In the 13th century CE, Parasara Bhattar wrote a commentary in Tamil on Vishnu Sahasranama from a Vaishnavite viewpoint, giving the opinion that Bhagavan (Vishnu) has a body that is pure suddha-sattva, and the constituents of this pure body are like an army that can win over the jivas (nitya-muktas and baddha-muktas) and make them join him in mutual enjoyment of bliss.

==Other uses==
- Sushena was a son of Karna, one of the central characters of the Mahābhārata. He was a great car-warrior who fought in the Kurukshetra war, and defeated many warriors, but was finally killed by Nakula, one of the Pandava brothers, on the final day of the war.
- Sushena (सुषेन) was a vanara chief at the siege of Lanka, when Rama formed an alliance with the vanara king Sugriva, who placed an army of vanaras at Rama's disposal.
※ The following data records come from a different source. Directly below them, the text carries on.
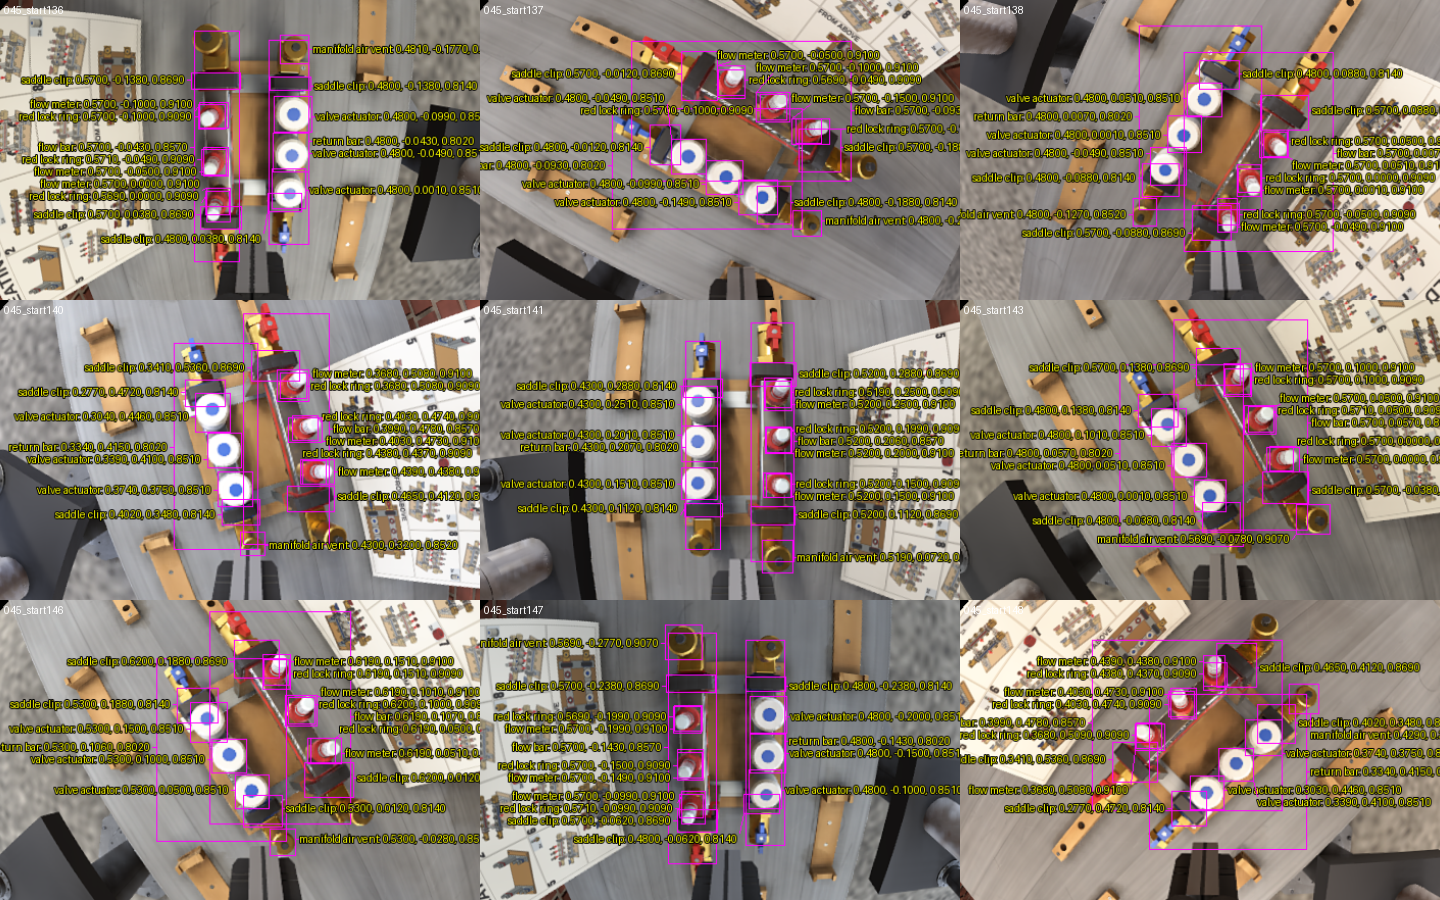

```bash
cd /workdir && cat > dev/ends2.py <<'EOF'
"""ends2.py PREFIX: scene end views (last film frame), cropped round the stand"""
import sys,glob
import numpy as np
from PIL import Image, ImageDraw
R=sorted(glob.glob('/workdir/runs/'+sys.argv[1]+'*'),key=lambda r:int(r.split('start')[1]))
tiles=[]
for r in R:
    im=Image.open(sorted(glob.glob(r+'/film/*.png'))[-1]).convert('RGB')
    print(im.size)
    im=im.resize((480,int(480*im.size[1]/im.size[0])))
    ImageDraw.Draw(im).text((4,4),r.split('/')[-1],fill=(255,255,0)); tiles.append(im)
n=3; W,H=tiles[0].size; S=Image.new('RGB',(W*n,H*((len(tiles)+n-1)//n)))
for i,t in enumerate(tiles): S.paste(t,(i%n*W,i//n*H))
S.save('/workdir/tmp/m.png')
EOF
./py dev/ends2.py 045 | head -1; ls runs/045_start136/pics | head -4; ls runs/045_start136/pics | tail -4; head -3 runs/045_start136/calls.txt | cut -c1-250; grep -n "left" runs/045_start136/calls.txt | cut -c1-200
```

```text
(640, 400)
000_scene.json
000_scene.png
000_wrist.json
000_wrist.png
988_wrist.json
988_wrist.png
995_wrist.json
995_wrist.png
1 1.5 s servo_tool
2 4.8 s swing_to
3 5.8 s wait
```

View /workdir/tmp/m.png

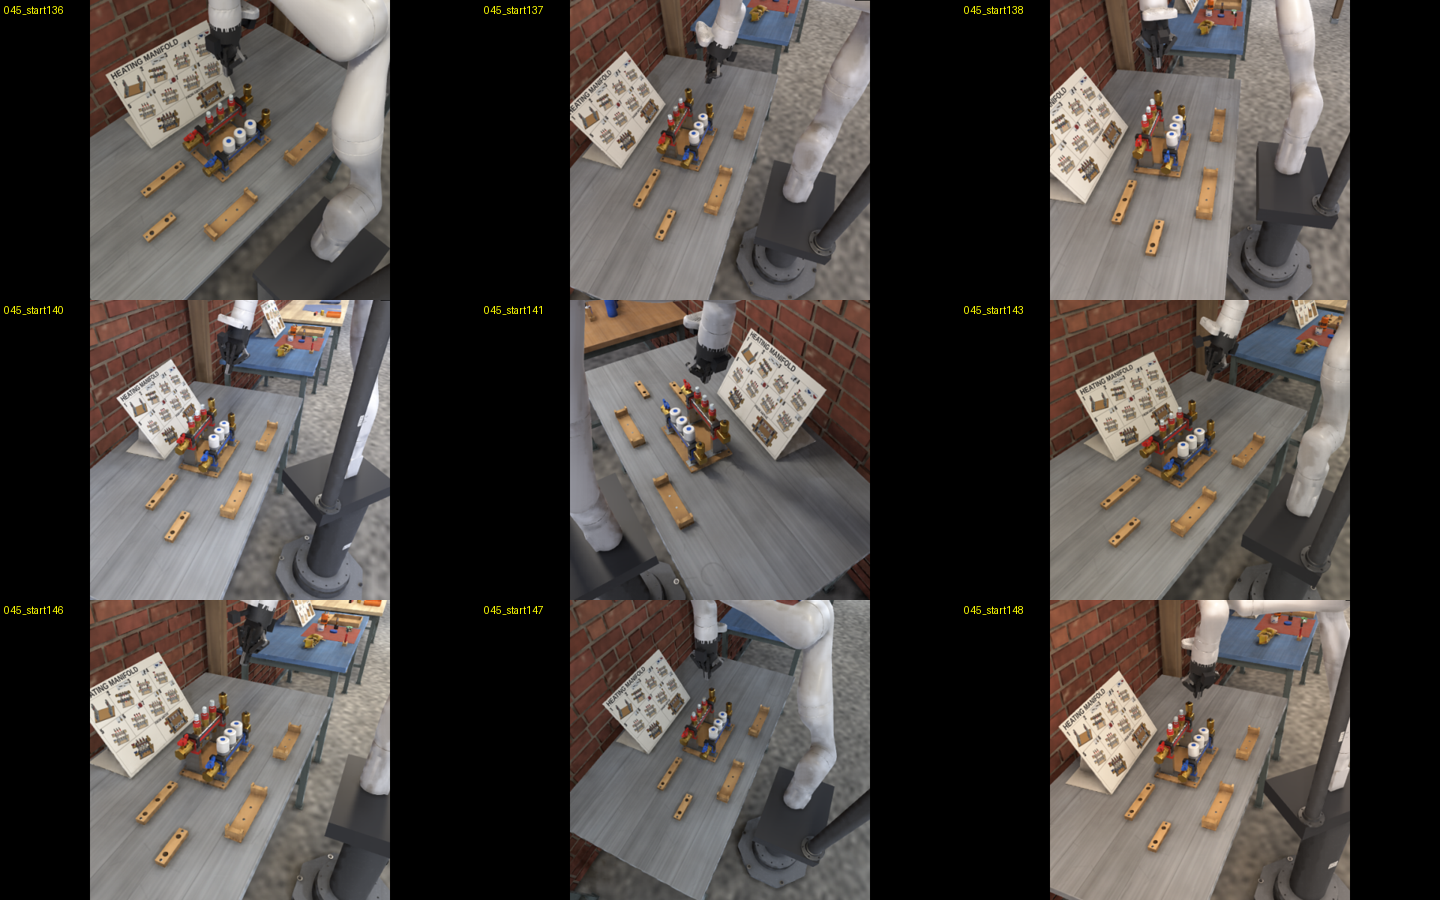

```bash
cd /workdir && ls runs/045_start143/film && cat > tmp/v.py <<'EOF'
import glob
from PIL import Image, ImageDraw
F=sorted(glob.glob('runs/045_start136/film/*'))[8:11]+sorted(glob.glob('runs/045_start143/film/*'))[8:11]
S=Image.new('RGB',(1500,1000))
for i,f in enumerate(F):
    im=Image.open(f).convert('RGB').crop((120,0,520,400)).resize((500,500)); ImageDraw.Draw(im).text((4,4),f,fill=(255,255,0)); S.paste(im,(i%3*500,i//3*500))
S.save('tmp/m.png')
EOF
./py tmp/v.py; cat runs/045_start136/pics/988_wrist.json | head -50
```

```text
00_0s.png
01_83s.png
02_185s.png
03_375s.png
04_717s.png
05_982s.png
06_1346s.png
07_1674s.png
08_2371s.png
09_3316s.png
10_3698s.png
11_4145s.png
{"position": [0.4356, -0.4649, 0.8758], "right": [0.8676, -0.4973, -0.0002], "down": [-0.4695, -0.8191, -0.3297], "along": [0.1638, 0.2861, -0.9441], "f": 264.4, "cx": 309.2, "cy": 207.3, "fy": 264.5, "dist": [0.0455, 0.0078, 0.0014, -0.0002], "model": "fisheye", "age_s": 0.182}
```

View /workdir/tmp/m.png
- Another Sushena mentioned in the Mahābhārata was the able brother of Emperor Janamejaya, son of Maharaja Parikshit, of the Kuru kingdom.
- The Raja Vaidya (Royal Doctor) of Ravana's Kingdom was named Sushena, with the 'na' – the ending na of 'ta-kara' in the varnamala of the Devanagari script.
- During the battle against Ravana, Lakshmana was struck by the powerful arrow of Indrajit and became unconscious.
- Sushena examined Lakshmana and advised bringing the Sanjeevani Booti, a rare life-saving herb from the Himalayas.
- Sushena continued to help Rama’s army by treating wounded warriors and advising strategies.